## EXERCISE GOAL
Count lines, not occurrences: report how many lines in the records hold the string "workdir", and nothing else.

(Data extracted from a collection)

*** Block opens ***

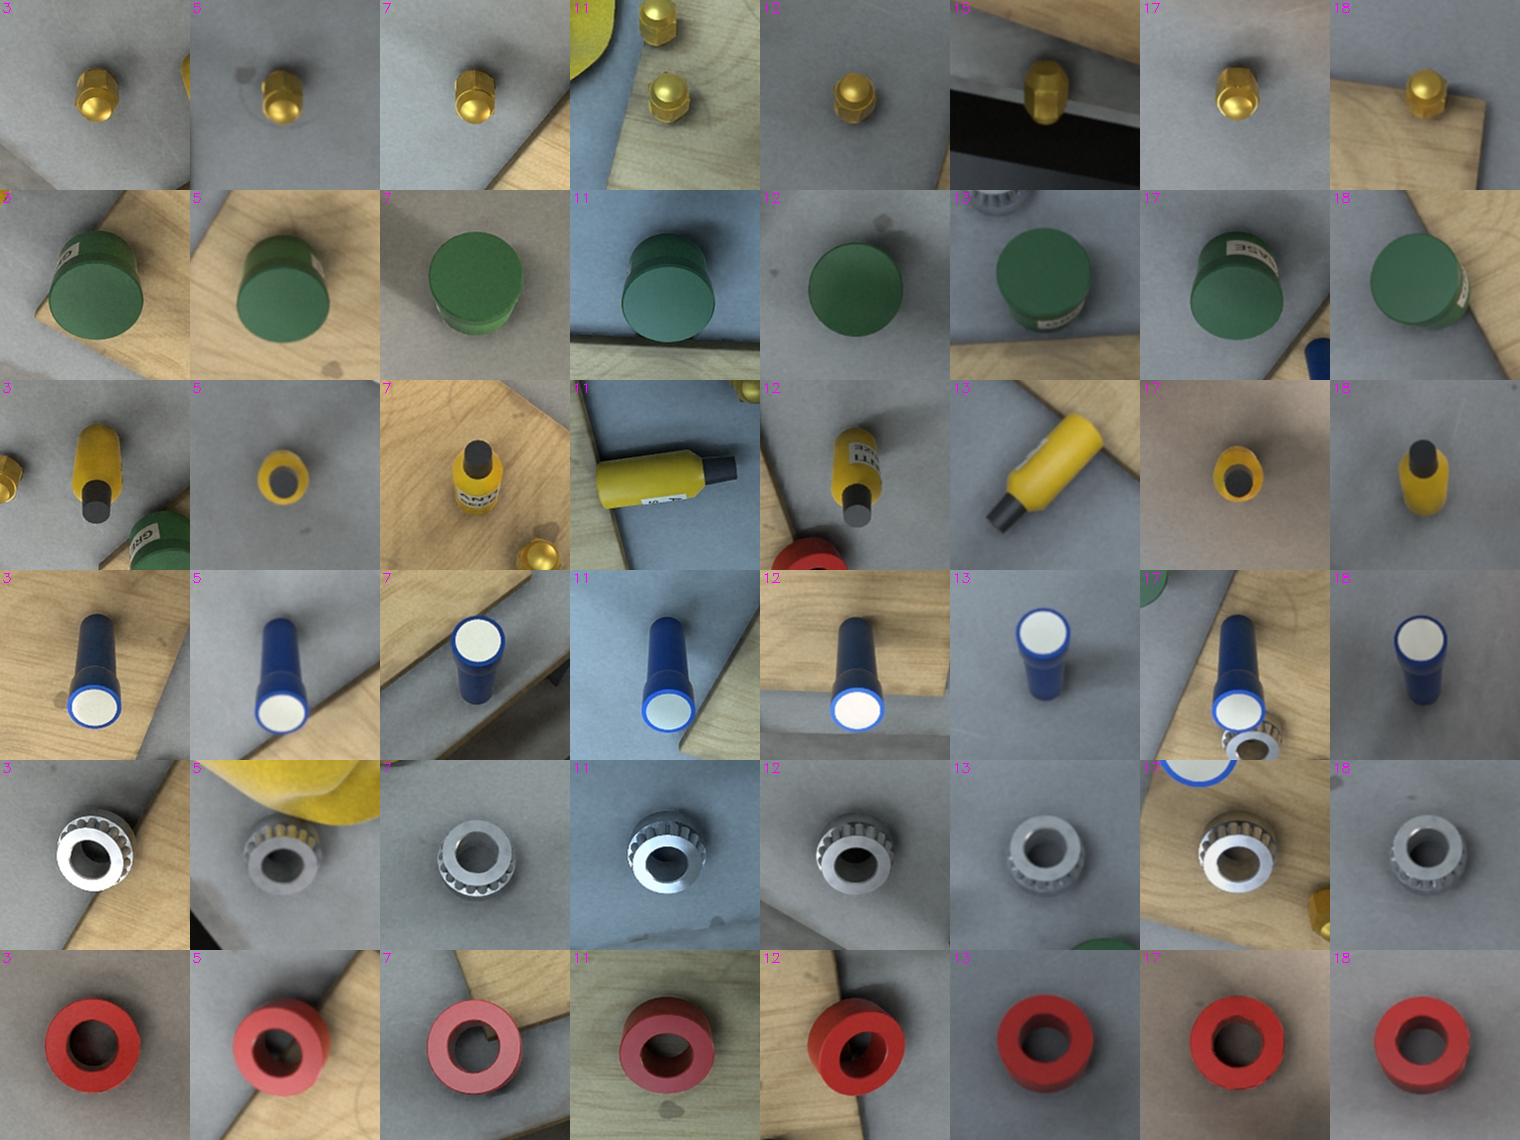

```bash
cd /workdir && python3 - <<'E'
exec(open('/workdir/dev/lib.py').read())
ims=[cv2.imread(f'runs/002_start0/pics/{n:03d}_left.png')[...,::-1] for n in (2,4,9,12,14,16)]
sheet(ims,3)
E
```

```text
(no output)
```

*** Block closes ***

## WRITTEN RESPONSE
2